Consider What your Audience is Seeing

Attracting a crowd naturally leads to the middle of your show. The duration of this time is what you choose to create. It is essential what ever we create we do so with the audience in mind.

You see, any one can attract a crowd but to turn that crowd into an audience is skill to be developed and to  consider it an art form would be to your advantage. An artist should ask the question “what will my audience see as I perform this show.”

Turning your crowd into an audience needs to be your passion. The central drive to your show as it where. I believe if you focus on just these finer points you will be more than half way to having an exceptional show. Not just a generic show but an exceptional show. To often a show is more about the performer than it is about their audiences.

Regardless if you are performing on the streets or if you are indoors,  I have seen too often when an indoor performance has lost their audience attention half way through their performance and it is  painful to watch.

One by one the audience are shutting down  and drifting out of the reality of the show and into real time. The worse case scenario is when your audience just wants the show to end. I have seen on a number of occasions particularly during the Edinburgh Fringe Festival.

The number one mistake in this case sernario. is the performers serious lack of consideration for  what the audience is seeing.  There  is a saying that Street Theater is the most honest form of theater in the world  The saying has being coined into a generic hat line that you are welcome  to use. “Ladies and Gentlemen,  street theater is indeed the most honest form of theater in the world, it is  where you get to see the whole show first then you decide how much it is worth at the end”!   Often followed by lots of packaging there after. I do love this line despite the fact it is none specific in reference to how much one should put in (more about that later under hat lines).

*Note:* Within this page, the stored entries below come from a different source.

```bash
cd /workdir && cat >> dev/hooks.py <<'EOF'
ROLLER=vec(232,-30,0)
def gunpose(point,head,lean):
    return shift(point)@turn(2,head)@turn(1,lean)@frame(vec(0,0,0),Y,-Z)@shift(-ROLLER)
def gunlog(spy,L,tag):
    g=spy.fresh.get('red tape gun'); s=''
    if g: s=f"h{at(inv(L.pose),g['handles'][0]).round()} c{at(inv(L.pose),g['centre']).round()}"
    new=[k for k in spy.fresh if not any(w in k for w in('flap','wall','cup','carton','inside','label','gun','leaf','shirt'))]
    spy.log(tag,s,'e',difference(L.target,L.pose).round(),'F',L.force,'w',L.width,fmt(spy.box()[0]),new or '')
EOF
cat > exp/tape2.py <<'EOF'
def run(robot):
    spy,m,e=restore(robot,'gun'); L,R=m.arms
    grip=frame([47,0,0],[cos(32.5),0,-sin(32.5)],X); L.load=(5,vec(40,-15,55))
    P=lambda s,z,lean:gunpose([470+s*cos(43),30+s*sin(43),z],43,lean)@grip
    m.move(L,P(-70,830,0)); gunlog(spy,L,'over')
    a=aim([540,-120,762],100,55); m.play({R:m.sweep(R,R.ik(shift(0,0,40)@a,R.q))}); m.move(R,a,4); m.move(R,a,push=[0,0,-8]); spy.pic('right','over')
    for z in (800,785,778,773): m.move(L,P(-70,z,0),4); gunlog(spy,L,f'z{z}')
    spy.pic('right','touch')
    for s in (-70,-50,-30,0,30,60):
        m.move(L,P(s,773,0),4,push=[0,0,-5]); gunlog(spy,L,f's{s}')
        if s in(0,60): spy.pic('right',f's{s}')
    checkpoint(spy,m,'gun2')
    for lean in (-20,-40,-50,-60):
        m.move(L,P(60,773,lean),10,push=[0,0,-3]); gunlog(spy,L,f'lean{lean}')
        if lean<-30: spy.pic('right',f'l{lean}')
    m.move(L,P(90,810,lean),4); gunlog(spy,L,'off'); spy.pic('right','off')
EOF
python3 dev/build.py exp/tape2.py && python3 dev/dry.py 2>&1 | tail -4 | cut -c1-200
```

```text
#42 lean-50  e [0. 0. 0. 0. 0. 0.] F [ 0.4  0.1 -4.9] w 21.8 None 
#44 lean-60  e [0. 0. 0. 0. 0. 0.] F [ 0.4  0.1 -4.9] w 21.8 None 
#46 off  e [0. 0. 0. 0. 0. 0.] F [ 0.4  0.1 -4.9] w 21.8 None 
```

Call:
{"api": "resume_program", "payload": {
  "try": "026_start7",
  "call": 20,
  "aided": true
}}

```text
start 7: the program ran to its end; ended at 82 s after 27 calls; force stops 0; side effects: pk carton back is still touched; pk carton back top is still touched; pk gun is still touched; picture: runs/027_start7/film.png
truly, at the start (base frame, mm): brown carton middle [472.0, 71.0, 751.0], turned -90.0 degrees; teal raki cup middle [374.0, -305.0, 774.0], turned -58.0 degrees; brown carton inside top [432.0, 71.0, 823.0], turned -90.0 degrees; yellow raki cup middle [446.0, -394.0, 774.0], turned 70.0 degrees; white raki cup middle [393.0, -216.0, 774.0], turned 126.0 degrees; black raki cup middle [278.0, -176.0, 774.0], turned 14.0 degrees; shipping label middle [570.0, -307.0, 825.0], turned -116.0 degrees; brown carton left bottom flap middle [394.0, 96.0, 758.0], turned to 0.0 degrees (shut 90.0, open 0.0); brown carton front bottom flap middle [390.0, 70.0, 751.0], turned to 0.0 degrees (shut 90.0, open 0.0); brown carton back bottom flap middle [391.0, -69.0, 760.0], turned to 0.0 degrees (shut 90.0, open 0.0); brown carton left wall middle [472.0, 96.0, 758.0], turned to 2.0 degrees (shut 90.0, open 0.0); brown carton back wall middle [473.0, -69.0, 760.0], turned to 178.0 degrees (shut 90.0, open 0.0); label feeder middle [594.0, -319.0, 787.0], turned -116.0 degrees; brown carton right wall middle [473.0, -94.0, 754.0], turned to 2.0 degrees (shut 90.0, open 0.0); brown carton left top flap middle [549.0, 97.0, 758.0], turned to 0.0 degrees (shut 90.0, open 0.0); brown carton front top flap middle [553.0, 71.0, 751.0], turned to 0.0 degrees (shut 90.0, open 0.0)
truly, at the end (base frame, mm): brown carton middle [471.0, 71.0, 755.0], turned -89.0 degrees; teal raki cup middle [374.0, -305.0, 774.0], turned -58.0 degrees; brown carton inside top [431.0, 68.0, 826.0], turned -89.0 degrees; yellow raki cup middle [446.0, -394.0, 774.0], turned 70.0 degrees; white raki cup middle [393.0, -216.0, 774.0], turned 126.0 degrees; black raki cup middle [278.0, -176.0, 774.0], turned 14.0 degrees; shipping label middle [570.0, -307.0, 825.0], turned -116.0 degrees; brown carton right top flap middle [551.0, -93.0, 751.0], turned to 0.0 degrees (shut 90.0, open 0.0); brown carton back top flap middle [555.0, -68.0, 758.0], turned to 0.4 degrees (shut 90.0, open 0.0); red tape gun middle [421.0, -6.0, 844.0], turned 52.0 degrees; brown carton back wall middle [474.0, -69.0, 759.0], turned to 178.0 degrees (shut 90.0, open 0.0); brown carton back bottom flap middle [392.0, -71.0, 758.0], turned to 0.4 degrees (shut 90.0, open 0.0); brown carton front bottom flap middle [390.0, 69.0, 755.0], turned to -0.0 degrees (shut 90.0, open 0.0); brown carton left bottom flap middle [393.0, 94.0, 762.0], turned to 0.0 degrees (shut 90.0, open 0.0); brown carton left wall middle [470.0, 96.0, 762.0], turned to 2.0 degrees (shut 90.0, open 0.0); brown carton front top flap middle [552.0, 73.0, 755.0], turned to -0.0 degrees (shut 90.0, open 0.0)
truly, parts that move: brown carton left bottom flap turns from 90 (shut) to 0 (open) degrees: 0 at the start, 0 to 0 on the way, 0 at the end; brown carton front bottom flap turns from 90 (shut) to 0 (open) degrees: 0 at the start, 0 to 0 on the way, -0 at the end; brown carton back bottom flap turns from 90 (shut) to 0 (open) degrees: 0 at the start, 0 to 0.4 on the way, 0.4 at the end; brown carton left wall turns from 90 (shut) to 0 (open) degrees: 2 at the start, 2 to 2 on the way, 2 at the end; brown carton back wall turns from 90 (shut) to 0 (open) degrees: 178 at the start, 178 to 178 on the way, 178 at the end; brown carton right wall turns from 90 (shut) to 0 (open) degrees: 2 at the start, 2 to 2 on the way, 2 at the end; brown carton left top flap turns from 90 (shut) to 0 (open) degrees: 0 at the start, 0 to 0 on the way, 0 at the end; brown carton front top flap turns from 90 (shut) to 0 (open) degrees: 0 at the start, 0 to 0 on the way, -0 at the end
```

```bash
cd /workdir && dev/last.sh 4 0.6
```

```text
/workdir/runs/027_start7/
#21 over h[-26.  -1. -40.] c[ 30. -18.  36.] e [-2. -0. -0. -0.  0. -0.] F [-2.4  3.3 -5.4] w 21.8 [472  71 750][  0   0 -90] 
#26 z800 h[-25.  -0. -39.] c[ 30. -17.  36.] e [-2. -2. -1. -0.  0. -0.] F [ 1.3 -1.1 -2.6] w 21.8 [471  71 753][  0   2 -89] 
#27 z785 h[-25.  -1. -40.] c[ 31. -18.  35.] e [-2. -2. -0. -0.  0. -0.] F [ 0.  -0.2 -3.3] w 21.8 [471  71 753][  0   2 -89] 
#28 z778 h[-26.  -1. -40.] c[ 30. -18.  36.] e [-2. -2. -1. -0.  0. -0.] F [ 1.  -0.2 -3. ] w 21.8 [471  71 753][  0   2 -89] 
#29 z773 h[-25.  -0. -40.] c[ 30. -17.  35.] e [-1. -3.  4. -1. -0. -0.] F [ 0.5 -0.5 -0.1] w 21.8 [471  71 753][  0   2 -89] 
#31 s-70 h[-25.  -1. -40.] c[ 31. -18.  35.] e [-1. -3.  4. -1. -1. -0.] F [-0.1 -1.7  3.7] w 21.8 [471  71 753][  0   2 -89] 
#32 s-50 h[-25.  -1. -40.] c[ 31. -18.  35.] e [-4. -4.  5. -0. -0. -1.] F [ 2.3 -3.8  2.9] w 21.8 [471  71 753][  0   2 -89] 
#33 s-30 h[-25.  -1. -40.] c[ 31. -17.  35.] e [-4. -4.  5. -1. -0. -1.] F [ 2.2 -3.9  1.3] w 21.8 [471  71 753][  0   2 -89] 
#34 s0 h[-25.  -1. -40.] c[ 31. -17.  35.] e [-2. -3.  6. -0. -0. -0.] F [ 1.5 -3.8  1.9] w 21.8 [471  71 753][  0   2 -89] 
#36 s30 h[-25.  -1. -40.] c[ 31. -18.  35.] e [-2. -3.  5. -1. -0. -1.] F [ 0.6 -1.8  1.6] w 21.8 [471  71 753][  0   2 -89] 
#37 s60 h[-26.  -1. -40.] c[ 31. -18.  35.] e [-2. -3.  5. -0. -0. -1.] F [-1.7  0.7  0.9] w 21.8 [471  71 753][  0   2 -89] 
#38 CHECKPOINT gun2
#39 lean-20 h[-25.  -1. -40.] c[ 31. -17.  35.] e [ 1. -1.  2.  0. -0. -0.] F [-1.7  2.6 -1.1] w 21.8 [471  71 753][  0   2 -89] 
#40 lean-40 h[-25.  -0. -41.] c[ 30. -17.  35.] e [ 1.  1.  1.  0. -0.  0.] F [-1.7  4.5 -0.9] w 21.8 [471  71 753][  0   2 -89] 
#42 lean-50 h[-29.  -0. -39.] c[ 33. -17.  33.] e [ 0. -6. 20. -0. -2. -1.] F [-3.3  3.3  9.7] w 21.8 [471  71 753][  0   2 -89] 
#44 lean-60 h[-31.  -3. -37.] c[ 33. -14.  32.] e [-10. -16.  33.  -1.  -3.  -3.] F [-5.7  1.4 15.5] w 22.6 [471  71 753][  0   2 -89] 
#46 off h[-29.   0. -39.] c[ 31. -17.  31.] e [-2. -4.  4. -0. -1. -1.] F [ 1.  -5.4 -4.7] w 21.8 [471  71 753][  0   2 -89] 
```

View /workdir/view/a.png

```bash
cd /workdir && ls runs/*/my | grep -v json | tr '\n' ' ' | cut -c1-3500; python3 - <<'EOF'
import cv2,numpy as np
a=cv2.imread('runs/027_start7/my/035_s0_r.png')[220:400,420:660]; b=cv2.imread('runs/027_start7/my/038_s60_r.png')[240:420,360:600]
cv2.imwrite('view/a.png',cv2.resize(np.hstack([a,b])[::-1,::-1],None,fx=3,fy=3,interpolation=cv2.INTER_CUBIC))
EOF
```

What I love about this hat line is 1) it is very old  and no one knows who it belongs to. It reminds us that whoever is there at the end of your show  – assuming that they are still there at the end, who will judge your performance – your audience will. So you need to create a show whilst asking what will my audience see when I perform. Then you need to be brutal and cut it out if its not needed.

Magicians are often prone to this mistake – I like this trick,  I want to do it in my show. Oh,  I like this trick as well – its my favorite, I want do that in my show as well – and before you know it the Magician has  a long list of magic tricks that he likes. Notice I purposely use the word magic trick because nine times out of ten when a trick is performed  solely because the Magician likes it it is void of any real depth or magical experience of shifting a mind set.

It is so  different when a master practitioner takes a simple effect and says I love the way this astonishes my audience. I love the way their eyes light up and they are amazed.

Good magic does not have to be complex but it has to be reinforced with your belief in the magical moment, your eyes astonished together with your audience.

Reverting back to the clown within you, wether  you  are a circus skilled, magic based, acrobatic, mime or clown –  creating magic is what theater is all about. We have to create a reason for people to stop, stay and if you are performing  on the street – pay at the end.

One of the great modern ways to direct yourself if you don’t have a director is  to film yourself. Performing in front of a mirror will not cut it and cutting is something you probably need to do. So, film the show in rehearsal and real time performance. Then watch yourself.  It can be painful but be biased when you do this, watch yourself and cut out what does not work.

Far better to have a ten minute good  show that can grow than a thirty minute show that does not meet the mark. Far better to have less than more. Hence the old theater saying “less is more.”